The Court finds that this adjudication is far from comprehensive and is an "attempt to adjudicate matters which affect the whole collection of rights" to the waters of the Grand River "in a proceeding which directly involves [nine] litigants only." California v. United States, 235 F.2d 647, 663 (9th Cir. 1956). To begin, GRDA must be a party to this adjudication. Regardless of whether the McCarran Amendment permits parties with predetermined rights to be absent from "supplemental" adjudications, see District Court for Eagle County, 401 U.S. at 525, the United States Supreme Court did not determine GRDA's rights to the water at issue in Grand River Dam Authority, 363 U.S. at 232-36. The Court merely found that the United States possessed the superior right under the Commerce Clause to build the Fort Gibson dam or to license another to do so. Id. at 236. The Court did not decide the totality of GRDA's rights to the water in the Grand River vis-avis the United States or any other potential claimant. In fact, the Court expressly left unanswered the United States' contention that its rights preempted state-created property rights in nonnavigable waters. Id. at 232. Contrary to plaintiffs' assertion, therefore, GRDA's rights have not been determined.
Because the Court already has dismissed GRDA, the Court must dismiss the United States as well. The McCarran Amendment waiver does not apply unless all potential claimants, including GRDA, are parties to this adjudication. In light of this conclusion, the Court need not consider the parties' arguments regarding permitted and non-permitted appropriators.

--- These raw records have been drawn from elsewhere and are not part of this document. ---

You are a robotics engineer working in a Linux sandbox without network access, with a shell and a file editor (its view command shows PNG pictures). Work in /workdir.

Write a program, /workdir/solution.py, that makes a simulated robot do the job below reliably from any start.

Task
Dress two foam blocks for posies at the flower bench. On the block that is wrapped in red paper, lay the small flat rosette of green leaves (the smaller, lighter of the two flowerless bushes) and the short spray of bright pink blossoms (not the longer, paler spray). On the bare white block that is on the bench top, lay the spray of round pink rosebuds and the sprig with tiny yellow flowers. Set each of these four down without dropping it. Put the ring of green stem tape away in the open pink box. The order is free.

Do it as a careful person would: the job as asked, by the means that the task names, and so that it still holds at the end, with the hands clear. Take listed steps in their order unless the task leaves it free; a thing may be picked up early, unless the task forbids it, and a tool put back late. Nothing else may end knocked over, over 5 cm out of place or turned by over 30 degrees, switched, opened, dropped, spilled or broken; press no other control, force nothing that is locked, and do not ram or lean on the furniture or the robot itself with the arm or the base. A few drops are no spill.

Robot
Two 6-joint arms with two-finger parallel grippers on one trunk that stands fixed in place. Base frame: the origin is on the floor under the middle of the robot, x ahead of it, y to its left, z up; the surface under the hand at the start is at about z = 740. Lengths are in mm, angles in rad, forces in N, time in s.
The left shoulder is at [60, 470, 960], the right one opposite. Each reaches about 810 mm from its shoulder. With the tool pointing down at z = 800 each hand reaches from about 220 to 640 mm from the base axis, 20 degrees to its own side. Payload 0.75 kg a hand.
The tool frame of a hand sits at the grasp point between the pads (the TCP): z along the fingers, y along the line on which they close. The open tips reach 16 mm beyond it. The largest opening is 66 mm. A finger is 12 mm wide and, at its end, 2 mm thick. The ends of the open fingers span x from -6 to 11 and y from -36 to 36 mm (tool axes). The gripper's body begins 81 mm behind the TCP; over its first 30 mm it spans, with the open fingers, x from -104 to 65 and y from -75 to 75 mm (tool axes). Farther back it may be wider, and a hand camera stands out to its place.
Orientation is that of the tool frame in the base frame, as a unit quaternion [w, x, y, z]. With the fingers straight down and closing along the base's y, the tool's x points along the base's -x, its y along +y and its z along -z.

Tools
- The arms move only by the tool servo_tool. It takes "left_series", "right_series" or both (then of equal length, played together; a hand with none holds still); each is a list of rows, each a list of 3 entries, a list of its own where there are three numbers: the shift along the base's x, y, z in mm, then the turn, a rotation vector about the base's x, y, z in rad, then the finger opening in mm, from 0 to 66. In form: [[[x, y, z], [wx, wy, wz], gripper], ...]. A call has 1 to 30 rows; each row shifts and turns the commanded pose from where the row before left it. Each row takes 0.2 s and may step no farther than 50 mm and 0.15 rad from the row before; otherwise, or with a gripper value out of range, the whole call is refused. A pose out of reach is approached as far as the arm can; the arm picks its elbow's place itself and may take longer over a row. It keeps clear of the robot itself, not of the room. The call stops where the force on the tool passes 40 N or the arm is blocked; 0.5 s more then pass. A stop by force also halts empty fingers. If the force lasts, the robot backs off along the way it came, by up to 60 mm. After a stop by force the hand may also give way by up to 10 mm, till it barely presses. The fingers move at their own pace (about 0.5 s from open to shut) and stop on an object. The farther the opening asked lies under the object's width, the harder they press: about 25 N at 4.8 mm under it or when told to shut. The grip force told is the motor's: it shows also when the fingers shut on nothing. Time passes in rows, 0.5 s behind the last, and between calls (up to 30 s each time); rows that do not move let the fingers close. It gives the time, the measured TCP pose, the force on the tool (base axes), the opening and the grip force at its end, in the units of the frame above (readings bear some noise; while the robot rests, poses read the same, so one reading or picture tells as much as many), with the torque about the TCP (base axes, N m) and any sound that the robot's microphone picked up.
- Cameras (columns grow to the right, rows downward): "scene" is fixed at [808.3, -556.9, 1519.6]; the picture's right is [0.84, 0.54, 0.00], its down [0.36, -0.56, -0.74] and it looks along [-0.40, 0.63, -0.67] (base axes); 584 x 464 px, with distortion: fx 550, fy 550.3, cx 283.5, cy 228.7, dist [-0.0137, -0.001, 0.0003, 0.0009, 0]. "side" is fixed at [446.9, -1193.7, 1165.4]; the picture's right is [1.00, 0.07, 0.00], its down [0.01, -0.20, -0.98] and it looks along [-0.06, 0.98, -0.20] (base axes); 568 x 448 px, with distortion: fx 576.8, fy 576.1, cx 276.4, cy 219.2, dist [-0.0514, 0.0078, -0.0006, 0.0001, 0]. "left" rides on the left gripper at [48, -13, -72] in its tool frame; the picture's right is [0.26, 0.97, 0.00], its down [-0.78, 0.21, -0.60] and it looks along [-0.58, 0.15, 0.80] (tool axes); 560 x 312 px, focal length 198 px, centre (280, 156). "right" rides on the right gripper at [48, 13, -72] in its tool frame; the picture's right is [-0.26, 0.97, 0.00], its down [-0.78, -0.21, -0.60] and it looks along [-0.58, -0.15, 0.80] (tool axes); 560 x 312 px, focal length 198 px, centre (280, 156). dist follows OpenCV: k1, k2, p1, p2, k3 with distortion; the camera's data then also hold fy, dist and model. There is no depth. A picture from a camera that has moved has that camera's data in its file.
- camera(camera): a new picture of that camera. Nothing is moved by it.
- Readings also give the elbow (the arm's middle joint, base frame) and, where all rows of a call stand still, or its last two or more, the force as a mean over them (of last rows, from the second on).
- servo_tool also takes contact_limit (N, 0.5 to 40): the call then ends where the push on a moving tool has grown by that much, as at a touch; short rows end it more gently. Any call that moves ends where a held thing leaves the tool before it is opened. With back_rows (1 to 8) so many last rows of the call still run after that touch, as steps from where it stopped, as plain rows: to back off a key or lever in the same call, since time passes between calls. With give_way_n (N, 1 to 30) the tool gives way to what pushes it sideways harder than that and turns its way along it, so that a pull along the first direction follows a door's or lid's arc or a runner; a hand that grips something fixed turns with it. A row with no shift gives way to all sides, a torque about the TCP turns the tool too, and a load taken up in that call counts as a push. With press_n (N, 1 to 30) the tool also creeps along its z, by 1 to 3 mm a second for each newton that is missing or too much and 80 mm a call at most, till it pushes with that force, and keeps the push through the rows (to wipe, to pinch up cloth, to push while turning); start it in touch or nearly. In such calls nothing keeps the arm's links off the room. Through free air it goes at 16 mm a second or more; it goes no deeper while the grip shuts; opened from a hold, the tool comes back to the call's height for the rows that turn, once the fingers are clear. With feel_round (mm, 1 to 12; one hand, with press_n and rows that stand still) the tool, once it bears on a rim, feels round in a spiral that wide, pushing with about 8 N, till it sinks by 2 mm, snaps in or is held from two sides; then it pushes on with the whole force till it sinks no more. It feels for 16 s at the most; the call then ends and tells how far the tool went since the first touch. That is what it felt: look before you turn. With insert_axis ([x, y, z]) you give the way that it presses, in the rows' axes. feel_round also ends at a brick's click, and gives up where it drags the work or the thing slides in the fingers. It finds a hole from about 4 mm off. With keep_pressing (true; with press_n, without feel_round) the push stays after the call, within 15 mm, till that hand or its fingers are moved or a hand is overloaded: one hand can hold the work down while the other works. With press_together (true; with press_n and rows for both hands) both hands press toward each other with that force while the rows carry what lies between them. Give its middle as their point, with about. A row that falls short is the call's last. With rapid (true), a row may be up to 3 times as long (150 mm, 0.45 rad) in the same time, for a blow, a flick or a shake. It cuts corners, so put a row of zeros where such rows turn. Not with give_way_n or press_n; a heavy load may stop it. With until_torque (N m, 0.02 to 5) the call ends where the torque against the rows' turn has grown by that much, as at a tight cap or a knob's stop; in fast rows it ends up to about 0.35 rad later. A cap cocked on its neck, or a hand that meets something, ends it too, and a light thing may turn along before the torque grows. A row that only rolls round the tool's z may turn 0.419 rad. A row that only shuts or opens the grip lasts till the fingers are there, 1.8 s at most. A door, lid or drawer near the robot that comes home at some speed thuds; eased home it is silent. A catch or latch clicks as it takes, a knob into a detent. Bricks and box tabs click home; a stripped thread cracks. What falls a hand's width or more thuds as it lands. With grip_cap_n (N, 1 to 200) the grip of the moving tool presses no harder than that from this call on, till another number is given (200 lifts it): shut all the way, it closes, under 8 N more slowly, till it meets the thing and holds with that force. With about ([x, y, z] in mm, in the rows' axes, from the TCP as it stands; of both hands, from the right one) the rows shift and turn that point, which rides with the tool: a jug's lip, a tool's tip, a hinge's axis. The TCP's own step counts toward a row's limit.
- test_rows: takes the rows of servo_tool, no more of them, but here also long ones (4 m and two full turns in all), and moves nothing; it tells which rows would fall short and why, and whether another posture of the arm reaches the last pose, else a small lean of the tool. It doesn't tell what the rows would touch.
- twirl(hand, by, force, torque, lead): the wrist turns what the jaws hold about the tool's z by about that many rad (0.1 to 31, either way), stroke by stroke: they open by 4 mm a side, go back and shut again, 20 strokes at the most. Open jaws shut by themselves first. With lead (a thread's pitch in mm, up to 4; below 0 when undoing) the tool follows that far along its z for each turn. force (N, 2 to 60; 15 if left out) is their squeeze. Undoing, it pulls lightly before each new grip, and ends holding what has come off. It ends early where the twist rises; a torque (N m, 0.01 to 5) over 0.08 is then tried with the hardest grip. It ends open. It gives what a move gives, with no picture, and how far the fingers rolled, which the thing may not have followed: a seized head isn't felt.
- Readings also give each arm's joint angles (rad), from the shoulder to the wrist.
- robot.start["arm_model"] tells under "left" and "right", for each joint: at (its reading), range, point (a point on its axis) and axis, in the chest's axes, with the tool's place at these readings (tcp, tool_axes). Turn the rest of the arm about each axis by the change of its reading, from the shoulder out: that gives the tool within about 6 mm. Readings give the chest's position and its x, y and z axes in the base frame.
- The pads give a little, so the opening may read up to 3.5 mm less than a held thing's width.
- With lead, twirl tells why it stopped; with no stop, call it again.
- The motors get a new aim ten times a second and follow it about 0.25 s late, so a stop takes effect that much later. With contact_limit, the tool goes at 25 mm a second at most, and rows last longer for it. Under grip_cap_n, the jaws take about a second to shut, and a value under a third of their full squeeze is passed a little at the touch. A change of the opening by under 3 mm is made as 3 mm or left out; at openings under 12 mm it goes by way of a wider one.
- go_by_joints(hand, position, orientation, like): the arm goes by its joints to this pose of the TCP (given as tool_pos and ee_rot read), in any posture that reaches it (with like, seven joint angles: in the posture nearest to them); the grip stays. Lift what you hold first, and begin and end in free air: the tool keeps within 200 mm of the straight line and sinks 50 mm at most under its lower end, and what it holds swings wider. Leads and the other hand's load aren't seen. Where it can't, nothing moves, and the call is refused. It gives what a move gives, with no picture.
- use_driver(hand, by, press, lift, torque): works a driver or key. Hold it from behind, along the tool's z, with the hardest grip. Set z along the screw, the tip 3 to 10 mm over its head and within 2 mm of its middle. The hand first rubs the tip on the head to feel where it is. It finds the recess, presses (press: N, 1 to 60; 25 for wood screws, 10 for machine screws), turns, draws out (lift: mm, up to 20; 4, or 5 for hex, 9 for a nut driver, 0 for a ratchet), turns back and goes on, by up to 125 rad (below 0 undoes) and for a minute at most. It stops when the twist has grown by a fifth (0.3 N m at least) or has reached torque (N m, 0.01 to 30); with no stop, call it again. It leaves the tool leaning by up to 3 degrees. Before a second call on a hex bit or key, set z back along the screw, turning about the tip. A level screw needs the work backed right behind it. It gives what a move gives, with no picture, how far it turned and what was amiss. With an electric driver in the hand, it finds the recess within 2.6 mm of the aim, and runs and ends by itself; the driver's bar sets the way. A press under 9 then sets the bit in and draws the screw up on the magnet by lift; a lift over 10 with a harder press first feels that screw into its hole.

Accordingly, the parties' arguments regarding joinder under Fed.R.Civ.P. 19(a) are irrelevant. If GRDA cannot be joined in this action because of sovereign immunity, and the McCarran Amendment waiver does not apply in GRDA's absence, the United States necessarily must be dismissed because it has not consented to this Court's jurisdiction. There is no need to examine the separate issue of whether certain parties are necessary and indispensable under Rule 19(a) if the United States is automatically dismissed.
IT IS THEREFORE ORDERED that Federal Defendants' Motion to Dismiss (Dkt. # 64) is hereby granted. The remaining defendants, United States of America, Federal Energy Regulatory Commission, and United States Army Corps of Engineers, are dismissed as parties to this action. Because no defendants remain, plaintiffs' amended complaint (Dkt. # 63) is dismissed as well. A separate judgment of dismissal is entered herewith.